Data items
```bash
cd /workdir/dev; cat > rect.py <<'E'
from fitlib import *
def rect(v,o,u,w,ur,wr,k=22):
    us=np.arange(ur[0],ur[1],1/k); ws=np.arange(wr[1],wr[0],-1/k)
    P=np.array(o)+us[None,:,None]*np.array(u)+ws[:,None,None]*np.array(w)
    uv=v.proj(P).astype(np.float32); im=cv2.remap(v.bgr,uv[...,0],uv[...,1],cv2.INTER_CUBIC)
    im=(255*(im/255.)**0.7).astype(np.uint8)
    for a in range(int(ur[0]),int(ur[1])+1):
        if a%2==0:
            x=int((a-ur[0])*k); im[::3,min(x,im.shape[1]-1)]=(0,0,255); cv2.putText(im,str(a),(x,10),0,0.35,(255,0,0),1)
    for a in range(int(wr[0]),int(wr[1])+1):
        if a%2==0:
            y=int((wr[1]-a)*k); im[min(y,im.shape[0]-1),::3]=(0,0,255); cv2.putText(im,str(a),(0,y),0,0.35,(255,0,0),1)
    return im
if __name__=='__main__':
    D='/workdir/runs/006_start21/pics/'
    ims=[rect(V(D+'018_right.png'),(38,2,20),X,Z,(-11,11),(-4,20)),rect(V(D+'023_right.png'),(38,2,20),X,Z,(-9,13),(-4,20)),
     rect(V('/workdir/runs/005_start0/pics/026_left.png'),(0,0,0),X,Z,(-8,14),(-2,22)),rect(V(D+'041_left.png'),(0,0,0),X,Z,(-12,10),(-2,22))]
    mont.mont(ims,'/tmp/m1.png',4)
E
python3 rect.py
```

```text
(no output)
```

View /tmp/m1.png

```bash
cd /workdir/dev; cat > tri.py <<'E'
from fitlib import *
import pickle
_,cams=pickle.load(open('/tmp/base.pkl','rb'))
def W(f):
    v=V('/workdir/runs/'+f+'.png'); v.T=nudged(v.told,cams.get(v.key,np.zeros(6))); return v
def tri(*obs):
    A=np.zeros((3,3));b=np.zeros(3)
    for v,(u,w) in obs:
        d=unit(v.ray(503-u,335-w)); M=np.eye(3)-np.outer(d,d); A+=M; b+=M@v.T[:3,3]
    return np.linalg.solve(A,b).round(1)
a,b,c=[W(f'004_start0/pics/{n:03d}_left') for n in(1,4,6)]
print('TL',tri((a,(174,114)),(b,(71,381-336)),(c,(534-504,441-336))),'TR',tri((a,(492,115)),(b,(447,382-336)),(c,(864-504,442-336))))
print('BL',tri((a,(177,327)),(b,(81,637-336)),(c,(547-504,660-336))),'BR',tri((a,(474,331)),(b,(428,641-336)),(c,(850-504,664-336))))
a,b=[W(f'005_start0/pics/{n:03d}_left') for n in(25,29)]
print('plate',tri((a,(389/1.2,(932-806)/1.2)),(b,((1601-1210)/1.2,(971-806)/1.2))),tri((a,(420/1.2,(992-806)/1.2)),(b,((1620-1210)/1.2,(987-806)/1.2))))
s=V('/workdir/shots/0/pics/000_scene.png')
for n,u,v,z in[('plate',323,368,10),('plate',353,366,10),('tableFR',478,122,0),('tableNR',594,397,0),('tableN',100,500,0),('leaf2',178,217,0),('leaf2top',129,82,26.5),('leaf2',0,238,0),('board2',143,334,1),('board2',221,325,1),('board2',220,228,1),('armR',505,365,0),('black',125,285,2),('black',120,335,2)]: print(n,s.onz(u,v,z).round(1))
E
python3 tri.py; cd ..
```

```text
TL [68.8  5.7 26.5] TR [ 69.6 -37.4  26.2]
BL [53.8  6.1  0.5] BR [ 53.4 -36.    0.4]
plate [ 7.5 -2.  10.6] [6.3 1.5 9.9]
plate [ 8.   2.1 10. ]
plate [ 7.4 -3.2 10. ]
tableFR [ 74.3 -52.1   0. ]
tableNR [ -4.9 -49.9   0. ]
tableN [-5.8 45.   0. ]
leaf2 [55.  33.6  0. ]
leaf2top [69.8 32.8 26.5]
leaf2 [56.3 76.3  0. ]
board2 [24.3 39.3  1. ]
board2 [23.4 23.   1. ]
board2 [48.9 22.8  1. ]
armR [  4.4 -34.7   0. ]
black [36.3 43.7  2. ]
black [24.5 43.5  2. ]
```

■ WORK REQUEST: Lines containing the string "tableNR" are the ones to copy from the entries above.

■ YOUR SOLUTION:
for n,u,v,z in[('plate',323,368,10),('plate',353,366,10),('tableFR',478,122,0),('tableNR',594,397,0),('tableN',100,500,0),('leaf2',178,217,0),('leaf2top',129,82,26.5),('leaf2',0,238,0),('board2',143,334,1),('board2',221,325,1),('board2',220,228,1),('armR',505,365,0),('black',125,285,2),('black',120,335,2)]: print(n,s.onz(u,v,z).round(1))
tableNR [ -4.9 -49.9   0. ]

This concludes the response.